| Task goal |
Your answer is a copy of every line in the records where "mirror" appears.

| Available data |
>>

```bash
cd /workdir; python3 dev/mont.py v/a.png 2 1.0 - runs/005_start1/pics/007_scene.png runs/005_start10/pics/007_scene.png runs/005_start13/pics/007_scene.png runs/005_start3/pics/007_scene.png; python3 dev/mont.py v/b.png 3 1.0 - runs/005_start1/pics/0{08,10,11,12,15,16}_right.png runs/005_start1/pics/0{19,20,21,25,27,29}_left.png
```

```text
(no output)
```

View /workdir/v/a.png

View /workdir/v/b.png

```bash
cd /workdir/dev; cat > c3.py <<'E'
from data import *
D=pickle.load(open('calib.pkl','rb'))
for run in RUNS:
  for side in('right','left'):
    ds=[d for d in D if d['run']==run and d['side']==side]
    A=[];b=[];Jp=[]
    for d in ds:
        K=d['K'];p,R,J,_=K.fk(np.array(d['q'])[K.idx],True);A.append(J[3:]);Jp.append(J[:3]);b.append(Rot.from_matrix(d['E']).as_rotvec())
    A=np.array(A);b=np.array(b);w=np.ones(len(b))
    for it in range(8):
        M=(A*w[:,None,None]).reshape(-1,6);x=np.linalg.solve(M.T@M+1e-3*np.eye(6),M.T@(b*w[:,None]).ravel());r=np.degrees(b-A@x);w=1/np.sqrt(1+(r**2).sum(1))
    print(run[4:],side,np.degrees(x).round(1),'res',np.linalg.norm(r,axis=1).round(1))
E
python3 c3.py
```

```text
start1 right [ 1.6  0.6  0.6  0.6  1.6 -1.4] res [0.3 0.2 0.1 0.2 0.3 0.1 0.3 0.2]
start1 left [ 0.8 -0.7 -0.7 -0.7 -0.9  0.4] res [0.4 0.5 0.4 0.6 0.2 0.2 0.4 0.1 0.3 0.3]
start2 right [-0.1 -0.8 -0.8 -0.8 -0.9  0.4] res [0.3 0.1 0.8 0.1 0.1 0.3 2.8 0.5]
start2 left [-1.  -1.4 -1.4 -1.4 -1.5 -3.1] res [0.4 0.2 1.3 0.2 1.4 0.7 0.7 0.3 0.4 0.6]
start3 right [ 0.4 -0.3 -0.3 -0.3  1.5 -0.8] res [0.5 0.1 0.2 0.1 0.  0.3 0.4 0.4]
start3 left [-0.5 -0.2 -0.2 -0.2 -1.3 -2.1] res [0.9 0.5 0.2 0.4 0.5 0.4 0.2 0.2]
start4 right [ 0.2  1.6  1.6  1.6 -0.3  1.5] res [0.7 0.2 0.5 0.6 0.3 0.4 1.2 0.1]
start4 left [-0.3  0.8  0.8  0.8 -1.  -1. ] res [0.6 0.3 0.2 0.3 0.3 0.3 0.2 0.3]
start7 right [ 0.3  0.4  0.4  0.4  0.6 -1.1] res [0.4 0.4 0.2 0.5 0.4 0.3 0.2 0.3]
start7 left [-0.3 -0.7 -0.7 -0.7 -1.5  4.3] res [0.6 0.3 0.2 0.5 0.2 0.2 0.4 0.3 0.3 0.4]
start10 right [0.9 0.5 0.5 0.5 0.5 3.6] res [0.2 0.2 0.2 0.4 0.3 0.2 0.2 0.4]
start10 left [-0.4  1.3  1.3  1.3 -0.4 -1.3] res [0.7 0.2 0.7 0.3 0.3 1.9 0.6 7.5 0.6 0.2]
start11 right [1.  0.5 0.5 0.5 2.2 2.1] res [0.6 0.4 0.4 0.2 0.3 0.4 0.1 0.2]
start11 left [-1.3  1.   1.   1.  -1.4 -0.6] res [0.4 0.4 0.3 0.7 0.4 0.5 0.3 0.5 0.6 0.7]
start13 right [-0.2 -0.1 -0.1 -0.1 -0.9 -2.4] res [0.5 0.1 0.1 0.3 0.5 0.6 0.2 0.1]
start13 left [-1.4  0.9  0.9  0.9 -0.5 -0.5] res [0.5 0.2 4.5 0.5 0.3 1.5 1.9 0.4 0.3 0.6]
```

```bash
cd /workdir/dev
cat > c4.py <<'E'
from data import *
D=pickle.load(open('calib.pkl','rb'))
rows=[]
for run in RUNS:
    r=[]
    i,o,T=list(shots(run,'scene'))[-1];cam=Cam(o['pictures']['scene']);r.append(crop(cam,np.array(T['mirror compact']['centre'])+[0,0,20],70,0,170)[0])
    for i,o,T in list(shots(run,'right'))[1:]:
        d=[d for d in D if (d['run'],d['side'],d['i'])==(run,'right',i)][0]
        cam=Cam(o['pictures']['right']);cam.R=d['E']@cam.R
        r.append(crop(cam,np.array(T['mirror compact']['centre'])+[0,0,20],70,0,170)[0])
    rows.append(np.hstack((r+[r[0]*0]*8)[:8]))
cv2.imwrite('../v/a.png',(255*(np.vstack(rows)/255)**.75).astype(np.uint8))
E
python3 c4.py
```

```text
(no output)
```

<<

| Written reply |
    i,o,T=list(shots(run,'scene'))[-1];cam=Cam(o['pictures']['scene']);r.append(crop(cam,np.array(T['mirror compact']['centre'])+[0,0,20],70,0,170)[0])
        r.append(crop(cam,np.array(T['mirror compact']['centre'])+[0,0,20],70,0,170)[0])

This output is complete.